Por Juan Pablo Garnham Mayo 24, 2012

Louis C.K. no parece un millonario, pero desde diciembre ciertamente lo es. Decidió vender su especial de stand up a través de su sitio web -saltándose a iTunes- y en apenas dos semanas consiguió más de un millón de dólares. Tampoco parece ser una de las cien personas más influyentes del mundo, como lo señaló Time hace un mes. Más bien parece un vecino cualquiera. Clase media gringa. Dos hijas. Cuarenta y cuatro años. Divorciado. Te lo cruzas cuando sales de tu casa y te saluda. No habla mucho. De repente ve que tienes problemas con tu auto, se te acerca y saca sus herramientas y te ayuda un poco. Al día siguiente te lo topas en el supermercado con sus niñas colgando de sus brazos o en el café, a la vuelta de la esquina, comiéndose unos huevos con jamón. En esa normalidad aparente está su truco.

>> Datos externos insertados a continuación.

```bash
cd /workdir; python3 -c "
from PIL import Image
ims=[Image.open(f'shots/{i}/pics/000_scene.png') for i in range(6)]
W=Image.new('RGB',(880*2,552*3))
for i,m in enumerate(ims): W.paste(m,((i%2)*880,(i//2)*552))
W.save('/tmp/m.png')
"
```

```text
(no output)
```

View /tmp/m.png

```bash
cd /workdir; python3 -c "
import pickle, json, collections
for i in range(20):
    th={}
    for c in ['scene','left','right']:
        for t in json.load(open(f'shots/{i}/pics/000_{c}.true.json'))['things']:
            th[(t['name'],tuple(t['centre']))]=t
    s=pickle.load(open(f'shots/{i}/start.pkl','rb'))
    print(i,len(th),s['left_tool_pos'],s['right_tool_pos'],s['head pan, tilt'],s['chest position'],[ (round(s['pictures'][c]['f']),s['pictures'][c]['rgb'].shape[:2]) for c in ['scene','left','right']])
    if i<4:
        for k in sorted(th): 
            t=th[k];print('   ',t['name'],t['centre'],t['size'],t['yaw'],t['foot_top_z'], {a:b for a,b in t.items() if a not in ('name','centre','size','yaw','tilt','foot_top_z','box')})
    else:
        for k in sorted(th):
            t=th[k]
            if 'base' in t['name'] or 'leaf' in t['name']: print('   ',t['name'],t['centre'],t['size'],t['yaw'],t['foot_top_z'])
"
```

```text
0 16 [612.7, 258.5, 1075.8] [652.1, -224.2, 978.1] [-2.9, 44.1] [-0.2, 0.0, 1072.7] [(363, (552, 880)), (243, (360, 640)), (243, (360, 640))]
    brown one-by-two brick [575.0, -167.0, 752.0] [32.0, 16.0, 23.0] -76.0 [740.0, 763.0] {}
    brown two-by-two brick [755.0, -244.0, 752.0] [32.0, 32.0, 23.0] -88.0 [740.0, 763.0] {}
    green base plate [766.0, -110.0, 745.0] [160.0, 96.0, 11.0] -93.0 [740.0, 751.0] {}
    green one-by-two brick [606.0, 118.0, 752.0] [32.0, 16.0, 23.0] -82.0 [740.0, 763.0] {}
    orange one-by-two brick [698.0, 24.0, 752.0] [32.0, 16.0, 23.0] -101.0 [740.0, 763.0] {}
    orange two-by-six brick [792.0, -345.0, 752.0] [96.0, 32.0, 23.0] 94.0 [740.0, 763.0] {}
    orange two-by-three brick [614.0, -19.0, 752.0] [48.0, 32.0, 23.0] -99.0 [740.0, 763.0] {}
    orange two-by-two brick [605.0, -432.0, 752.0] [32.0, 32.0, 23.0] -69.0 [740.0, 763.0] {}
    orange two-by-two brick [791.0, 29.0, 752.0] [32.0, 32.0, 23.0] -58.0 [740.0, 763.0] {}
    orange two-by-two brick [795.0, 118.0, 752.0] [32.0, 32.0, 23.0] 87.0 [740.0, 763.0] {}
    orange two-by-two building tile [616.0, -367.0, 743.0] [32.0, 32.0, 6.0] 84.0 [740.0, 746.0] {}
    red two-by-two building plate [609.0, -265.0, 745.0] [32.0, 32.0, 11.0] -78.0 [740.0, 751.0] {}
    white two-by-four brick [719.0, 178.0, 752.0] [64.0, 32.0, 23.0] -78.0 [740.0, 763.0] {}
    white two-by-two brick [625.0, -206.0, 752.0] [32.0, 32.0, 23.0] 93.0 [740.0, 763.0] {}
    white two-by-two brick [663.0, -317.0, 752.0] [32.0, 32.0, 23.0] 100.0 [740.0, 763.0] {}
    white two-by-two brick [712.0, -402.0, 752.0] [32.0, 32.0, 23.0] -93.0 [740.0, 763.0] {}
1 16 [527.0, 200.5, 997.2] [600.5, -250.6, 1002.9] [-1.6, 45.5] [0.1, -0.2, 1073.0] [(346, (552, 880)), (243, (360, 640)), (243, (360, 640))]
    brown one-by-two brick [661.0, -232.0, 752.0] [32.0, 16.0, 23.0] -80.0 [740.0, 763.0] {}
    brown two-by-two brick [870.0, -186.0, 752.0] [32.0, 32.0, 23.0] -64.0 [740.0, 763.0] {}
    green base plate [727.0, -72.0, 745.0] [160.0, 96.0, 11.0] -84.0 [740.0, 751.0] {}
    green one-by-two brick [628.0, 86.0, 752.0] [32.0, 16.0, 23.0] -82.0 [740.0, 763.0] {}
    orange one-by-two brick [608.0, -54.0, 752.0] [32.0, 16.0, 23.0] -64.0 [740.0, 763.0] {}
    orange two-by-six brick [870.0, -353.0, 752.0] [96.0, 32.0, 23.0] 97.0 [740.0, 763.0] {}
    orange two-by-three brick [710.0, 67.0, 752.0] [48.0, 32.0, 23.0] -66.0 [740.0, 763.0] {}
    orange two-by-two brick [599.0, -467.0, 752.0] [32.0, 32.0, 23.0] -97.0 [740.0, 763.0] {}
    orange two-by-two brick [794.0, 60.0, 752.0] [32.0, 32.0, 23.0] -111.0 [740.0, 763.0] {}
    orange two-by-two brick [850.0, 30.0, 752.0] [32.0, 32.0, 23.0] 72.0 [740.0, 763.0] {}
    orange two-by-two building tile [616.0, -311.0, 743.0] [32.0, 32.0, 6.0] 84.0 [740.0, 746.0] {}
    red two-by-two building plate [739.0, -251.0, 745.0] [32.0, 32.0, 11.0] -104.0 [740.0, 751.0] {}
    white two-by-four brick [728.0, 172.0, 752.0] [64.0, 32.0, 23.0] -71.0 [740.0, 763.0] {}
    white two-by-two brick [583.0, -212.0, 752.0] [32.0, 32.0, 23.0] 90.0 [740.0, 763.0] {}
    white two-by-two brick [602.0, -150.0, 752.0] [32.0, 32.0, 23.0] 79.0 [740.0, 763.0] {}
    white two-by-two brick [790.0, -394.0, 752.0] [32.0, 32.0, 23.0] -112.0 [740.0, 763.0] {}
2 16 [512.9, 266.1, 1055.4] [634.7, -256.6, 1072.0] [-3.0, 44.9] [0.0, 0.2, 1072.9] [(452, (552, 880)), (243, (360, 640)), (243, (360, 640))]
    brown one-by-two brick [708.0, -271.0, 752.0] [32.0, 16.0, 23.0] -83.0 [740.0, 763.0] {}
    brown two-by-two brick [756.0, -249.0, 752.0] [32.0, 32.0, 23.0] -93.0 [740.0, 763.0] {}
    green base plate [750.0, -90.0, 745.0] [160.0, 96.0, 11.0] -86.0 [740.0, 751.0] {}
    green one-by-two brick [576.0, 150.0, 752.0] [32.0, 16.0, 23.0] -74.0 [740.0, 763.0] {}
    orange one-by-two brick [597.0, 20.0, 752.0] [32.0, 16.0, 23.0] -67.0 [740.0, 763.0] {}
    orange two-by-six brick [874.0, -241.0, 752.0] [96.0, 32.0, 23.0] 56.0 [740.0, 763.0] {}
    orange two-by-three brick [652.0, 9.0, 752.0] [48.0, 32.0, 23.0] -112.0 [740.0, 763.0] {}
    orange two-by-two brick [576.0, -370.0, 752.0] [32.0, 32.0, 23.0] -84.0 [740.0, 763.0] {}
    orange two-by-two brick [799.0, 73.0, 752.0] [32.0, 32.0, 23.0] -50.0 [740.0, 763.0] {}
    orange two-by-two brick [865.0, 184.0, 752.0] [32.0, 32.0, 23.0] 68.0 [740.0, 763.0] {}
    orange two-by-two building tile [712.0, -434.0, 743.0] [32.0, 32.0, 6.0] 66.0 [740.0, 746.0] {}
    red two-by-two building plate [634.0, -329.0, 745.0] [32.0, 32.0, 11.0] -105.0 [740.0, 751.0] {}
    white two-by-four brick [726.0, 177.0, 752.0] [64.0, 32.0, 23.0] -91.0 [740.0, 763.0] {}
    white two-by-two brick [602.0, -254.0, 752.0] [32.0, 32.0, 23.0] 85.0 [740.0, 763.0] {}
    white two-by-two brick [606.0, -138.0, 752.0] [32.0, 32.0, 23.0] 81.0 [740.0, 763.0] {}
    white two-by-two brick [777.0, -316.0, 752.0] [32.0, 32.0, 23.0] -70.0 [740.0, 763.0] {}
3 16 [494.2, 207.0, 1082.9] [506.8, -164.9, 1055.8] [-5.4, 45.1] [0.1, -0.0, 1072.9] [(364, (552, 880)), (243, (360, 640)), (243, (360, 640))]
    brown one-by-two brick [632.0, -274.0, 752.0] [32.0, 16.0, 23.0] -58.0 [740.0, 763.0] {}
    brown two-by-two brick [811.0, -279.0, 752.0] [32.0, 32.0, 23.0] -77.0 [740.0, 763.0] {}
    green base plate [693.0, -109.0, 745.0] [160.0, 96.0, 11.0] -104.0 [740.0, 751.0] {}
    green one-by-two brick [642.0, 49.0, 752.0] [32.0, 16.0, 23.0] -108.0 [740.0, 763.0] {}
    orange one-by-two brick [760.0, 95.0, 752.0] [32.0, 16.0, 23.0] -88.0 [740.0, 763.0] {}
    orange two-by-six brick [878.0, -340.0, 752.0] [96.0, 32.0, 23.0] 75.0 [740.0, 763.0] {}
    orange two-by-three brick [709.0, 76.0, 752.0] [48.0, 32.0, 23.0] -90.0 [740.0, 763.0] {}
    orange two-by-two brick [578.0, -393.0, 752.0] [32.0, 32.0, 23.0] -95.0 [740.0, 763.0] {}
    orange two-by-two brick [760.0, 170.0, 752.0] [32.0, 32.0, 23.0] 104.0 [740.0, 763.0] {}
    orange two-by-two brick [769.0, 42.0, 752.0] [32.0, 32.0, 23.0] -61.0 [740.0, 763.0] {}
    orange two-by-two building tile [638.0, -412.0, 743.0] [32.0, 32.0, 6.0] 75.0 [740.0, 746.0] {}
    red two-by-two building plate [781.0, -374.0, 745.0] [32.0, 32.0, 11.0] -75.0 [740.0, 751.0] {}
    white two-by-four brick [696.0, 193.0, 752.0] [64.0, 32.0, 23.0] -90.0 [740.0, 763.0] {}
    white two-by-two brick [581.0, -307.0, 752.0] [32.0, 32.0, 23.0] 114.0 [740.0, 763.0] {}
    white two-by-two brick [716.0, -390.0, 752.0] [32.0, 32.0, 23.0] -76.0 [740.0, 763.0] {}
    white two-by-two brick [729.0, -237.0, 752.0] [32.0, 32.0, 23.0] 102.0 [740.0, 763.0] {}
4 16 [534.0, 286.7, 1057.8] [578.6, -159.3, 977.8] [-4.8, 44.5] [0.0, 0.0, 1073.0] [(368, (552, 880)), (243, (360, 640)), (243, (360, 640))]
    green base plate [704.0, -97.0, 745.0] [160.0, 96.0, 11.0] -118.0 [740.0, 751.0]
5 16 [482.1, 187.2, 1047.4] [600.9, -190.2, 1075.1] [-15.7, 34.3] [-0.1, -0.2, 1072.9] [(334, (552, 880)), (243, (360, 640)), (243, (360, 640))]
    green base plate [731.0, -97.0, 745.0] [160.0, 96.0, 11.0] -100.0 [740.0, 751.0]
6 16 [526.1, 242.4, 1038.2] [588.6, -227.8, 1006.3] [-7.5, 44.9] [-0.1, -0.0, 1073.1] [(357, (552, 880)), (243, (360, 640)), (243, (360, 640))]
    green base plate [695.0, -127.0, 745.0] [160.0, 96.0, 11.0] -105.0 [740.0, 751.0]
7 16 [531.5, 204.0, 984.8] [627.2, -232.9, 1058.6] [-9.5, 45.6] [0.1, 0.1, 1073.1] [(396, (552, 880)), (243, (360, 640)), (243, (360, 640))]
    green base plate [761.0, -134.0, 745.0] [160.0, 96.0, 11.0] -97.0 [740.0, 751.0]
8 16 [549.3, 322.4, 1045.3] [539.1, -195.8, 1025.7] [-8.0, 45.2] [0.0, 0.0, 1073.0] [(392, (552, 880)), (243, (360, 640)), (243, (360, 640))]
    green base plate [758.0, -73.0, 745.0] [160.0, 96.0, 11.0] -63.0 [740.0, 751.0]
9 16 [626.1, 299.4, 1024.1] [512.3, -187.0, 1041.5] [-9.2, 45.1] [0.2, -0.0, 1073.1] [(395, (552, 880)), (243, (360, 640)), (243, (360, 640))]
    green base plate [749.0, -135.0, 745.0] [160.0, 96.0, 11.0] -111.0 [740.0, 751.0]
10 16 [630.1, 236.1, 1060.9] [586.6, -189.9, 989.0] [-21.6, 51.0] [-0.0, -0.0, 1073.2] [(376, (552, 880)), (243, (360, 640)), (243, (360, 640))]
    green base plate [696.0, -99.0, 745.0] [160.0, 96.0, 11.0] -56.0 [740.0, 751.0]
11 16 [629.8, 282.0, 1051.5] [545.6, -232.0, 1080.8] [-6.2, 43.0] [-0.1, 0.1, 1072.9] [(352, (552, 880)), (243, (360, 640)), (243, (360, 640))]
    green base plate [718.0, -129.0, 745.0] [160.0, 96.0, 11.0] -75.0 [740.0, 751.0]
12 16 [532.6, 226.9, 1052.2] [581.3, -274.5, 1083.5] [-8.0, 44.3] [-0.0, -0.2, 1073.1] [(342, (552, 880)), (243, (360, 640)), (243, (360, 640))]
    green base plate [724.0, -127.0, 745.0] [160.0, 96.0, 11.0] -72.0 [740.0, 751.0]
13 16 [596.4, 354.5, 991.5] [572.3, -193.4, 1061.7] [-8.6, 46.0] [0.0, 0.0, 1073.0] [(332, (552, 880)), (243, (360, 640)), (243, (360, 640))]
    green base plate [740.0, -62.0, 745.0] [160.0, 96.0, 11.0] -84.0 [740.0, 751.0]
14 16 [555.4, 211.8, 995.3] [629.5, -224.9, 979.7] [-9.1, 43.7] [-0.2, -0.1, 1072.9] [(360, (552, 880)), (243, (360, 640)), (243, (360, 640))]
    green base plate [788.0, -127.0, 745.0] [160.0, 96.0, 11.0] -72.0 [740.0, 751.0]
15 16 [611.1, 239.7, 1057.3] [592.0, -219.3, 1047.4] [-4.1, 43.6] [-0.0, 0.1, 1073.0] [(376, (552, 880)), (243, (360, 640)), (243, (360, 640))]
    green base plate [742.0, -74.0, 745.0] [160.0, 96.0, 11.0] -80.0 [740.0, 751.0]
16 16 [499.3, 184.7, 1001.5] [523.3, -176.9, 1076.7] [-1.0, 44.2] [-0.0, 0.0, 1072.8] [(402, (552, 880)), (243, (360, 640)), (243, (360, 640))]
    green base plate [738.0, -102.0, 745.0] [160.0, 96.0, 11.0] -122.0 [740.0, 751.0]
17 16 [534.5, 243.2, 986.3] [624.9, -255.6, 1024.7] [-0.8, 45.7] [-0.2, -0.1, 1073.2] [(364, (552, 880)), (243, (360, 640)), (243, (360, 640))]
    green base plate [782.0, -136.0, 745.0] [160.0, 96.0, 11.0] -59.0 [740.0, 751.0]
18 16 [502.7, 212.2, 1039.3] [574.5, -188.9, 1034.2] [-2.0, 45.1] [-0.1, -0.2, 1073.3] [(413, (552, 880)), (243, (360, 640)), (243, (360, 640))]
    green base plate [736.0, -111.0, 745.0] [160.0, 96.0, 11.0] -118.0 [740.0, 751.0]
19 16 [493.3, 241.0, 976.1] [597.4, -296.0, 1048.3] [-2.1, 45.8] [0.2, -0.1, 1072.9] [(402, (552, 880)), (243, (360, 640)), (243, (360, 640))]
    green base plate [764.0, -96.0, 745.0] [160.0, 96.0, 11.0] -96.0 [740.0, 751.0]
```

Porque, de un momento a otro, Louis C.K. rompe esa apariencia de rutina vecinal y te planta en tu cara una verdad del porte de un edificio. Te habla de ser papá divorciado, de masturbación, de la inmigración mexicana -a pesar de su apariencia, él es mexicano por parte de padre y creció en el DF - con voz seca, franca e inusualmente común. Está tomándose una cerveza contigo y, de repente, mientras come maní en la barra y termina su schop, te dice algo que te queda dando vueltas. Y ahí entiendes por qué en The Atlantic lo definieron como “la impensada conciencia de Estados Unidos” y por qué todos hablan de él en el mundo de la comedia. Y por qué vale la pena escucharlo, a pesar de que no parezca más que un estadounidense promedio.